RANDALL ROBINSON: My brother Max and I lived not terribly far from the capitol. It was unguarded in those days, and on Sundays we used to go down and bang on the door and run like hell. Or we used to go down to the White House of the Confederacy and throw rocks at it and run home, feeling better about what we had done. We had struck some kind of blow. I remember when I was at Norfolk State College in 1959, 1960, '61, went down to a lunch counter downtown. And our parents had said, “Don't do that.” My aunt and uncle, with whom I stayed, “Don’t get involved.” But everybody wanted it to work, but nobody wanted us to get involved. And I went down and did that. And I thought I grew a little in that day, at least an inch or two, because my back straightened. And that’s what Gray and his brother were doing down at the G.C. Murphy counter on Broad Street in Richmond, Virginia.

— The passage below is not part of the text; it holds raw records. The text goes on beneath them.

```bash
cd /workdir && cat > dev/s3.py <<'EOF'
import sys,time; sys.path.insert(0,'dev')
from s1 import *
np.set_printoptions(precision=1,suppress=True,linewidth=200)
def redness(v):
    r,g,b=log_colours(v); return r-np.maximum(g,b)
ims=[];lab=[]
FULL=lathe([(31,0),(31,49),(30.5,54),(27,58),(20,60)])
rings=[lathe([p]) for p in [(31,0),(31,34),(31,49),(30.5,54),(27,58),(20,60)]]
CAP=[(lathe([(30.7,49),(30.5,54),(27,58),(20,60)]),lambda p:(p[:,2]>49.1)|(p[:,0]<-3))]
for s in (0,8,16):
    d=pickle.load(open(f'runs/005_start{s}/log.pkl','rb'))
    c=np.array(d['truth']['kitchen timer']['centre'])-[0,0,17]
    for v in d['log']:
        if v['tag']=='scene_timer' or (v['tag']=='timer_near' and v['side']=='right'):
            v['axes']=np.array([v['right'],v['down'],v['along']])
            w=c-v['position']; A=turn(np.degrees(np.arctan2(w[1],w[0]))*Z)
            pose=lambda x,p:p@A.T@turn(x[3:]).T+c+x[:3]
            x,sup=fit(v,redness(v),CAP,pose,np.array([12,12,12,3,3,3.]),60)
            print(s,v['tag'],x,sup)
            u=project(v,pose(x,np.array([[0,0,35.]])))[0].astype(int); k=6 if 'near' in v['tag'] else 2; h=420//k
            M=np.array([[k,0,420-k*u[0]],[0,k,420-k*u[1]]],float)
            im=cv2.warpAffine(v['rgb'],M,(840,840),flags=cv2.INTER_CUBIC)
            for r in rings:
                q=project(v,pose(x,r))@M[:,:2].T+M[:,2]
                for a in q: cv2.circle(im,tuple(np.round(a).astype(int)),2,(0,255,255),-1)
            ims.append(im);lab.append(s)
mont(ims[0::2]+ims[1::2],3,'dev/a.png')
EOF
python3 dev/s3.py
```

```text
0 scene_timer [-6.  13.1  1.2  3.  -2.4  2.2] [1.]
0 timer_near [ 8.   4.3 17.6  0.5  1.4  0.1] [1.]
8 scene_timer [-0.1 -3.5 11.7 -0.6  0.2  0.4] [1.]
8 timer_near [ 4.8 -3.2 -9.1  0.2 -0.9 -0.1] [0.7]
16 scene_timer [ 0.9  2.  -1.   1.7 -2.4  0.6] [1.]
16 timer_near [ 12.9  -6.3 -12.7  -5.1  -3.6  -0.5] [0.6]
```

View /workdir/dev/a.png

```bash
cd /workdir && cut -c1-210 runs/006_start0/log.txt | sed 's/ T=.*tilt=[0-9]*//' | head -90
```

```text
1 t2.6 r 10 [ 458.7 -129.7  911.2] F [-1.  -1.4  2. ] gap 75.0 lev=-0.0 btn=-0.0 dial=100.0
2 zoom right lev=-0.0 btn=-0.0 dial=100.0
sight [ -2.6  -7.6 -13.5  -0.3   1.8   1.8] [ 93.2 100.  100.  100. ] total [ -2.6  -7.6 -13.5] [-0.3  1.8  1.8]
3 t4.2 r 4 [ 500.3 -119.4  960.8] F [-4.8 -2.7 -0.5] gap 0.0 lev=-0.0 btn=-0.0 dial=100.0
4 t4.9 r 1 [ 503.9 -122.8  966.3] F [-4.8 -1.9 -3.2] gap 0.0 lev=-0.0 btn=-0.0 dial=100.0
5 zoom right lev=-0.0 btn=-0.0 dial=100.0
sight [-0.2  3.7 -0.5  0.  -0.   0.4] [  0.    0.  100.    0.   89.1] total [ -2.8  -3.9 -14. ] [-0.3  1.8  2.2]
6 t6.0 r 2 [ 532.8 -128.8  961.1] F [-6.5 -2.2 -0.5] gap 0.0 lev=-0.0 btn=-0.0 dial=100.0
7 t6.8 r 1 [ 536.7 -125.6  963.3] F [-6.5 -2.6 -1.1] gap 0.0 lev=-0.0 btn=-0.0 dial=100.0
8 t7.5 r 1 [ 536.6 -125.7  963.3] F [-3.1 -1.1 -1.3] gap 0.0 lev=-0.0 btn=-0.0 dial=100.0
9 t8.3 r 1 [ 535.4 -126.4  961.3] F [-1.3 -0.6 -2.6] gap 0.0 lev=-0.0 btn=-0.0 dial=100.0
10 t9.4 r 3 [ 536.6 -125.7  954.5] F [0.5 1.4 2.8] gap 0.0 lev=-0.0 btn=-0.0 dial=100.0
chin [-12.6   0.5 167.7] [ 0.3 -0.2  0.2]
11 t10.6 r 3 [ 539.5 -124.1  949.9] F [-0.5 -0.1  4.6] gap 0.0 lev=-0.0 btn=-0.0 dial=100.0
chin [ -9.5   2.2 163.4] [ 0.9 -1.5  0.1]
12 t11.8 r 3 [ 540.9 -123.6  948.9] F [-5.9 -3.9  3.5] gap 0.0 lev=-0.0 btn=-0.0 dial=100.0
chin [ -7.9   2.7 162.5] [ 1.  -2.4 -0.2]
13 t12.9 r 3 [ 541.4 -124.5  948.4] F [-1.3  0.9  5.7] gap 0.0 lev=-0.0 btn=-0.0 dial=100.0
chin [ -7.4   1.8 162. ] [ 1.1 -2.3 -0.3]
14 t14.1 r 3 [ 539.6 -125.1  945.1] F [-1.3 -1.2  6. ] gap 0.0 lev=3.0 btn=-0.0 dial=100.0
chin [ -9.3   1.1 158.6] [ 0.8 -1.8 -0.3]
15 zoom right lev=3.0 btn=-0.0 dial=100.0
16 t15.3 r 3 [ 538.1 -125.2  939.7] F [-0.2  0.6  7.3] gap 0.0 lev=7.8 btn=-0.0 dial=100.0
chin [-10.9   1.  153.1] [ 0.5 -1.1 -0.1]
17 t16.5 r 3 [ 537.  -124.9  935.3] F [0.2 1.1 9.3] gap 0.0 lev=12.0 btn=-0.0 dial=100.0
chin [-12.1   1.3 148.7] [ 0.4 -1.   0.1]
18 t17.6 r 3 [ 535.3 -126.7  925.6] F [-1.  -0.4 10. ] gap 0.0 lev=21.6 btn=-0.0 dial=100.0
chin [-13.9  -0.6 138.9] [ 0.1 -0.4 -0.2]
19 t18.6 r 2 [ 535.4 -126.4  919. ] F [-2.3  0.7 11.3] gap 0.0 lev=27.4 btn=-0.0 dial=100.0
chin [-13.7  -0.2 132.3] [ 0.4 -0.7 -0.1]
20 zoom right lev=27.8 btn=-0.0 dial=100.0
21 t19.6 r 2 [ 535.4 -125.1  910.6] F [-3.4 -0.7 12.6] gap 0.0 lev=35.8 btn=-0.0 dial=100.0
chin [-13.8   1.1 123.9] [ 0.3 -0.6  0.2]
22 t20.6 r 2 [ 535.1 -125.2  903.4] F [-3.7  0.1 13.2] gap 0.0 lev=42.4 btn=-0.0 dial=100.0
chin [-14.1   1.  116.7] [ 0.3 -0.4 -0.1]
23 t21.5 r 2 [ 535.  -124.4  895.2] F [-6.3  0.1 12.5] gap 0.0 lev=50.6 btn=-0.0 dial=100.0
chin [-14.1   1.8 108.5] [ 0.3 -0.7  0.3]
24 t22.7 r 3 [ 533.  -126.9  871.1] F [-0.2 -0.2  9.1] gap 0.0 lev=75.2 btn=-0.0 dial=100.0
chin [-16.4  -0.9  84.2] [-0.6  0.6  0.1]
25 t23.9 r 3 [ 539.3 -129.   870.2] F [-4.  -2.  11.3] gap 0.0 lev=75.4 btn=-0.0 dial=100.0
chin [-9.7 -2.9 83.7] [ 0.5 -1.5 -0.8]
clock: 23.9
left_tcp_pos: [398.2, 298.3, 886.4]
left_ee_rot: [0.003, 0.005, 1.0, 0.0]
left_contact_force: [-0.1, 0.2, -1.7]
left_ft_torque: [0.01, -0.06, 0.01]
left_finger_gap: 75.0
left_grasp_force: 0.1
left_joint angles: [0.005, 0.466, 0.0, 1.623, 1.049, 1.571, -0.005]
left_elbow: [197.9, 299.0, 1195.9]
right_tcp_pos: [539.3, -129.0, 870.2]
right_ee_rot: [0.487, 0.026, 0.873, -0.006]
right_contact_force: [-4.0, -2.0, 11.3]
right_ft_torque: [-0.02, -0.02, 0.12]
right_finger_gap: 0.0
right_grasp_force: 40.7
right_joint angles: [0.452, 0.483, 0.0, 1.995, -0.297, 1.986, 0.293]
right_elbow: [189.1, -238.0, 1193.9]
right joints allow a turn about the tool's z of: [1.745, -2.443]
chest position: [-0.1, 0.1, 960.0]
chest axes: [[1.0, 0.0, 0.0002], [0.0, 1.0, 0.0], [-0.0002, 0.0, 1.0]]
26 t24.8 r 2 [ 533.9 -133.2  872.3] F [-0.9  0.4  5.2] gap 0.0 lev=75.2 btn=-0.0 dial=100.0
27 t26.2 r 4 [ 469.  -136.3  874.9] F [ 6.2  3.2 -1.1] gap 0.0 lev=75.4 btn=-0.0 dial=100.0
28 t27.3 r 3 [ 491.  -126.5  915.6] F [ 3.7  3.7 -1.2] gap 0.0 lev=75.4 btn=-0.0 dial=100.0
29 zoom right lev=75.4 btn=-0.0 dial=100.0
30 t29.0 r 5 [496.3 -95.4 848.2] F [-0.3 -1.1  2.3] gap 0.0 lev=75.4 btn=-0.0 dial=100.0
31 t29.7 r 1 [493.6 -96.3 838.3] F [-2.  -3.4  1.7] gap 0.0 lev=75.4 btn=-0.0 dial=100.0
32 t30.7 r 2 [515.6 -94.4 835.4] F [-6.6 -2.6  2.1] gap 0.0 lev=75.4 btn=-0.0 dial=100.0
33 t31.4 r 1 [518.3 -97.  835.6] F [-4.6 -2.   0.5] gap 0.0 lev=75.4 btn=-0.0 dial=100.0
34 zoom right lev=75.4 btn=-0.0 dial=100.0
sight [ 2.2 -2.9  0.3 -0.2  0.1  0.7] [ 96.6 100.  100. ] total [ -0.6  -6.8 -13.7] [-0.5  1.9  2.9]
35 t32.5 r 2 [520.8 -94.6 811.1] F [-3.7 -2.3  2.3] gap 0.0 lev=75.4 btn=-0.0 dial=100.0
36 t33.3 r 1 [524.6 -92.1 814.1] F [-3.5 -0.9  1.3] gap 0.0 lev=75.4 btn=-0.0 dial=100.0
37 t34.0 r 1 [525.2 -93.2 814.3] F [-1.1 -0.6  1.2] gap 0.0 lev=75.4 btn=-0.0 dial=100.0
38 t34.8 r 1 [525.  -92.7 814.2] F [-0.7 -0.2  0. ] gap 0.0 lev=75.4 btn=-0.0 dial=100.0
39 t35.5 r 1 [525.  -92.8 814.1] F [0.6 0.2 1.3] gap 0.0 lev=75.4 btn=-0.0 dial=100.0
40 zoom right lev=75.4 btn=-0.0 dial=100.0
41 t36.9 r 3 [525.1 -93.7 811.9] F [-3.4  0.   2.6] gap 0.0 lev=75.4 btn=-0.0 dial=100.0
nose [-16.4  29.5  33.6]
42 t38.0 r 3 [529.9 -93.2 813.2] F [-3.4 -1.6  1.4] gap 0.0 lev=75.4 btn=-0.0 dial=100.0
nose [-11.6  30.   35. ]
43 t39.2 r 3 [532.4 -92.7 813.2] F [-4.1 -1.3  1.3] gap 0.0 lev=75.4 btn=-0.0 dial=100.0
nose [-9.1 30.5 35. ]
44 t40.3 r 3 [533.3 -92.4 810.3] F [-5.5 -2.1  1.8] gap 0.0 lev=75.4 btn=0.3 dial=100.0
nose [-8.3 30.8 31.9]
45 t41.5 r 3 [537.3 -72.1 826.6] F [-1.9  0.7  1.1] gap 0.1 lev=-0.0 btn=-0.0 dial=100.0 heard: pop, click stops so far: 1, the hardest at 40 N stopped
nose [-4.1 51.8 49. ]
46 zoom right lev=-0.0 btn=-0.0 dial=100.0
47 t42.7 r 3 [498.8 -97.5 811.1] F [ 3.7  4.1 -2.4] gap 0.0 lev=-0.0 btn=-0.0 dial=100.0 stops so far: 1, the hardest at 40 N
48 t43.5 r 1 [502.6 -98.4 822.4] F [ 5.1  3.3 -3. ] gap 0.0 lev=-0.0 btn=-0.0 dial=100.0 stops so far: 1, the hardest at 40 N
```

JUAN GONZALEZ: And Gray, in this book, obviously, grows—in your book, grows, as well. He, at one point—he’s never quite sure, early on, how his grandmother has these vivid memories, but then he goes to West Africa, and he discovers particular descriptions of hers that were positively accurate.

RANDALL ROBINSON: She tells him this story when he’s 15, that her father sat her down, the priest. He used to have counseling sessions with his children, at least once a week. And he told her about the mysteries of the interplanetary system and the Sirius star system, the pattern of the rotation, the revolutions, the weight of the Sirius star, the weight of Emme Ya, the weight of Po Tolo, another rotating body around Sirius. How did the Dogon people in ancient Mali in the 1300s know all of this? It has been documented that they did. She told this to her grandson and had him draw a map based on her recall of what her father had described to her, and he kept this all these years. And then, when Western scientists finally identified some of these bodies her grandmother had told him about, he was agog that she was right. She had been there. She had seen it. The truth is that only in the 1990s did French astronomers finally identify the tiny “star of women,” the Dogon people call it, Emme Ya, finally saw it with a Western telescope. They have known it for more than a thousand years. It’s an incredible story.

AMY GOODMAN: Makeda, how did you come up with the title, her name?

RANDALL ROBINSON: Well, she’s—her name is an Ethiopian name. And you come to know why at the end of the book. Her last incarnation, one of her first, but her last toll, it is who she really is.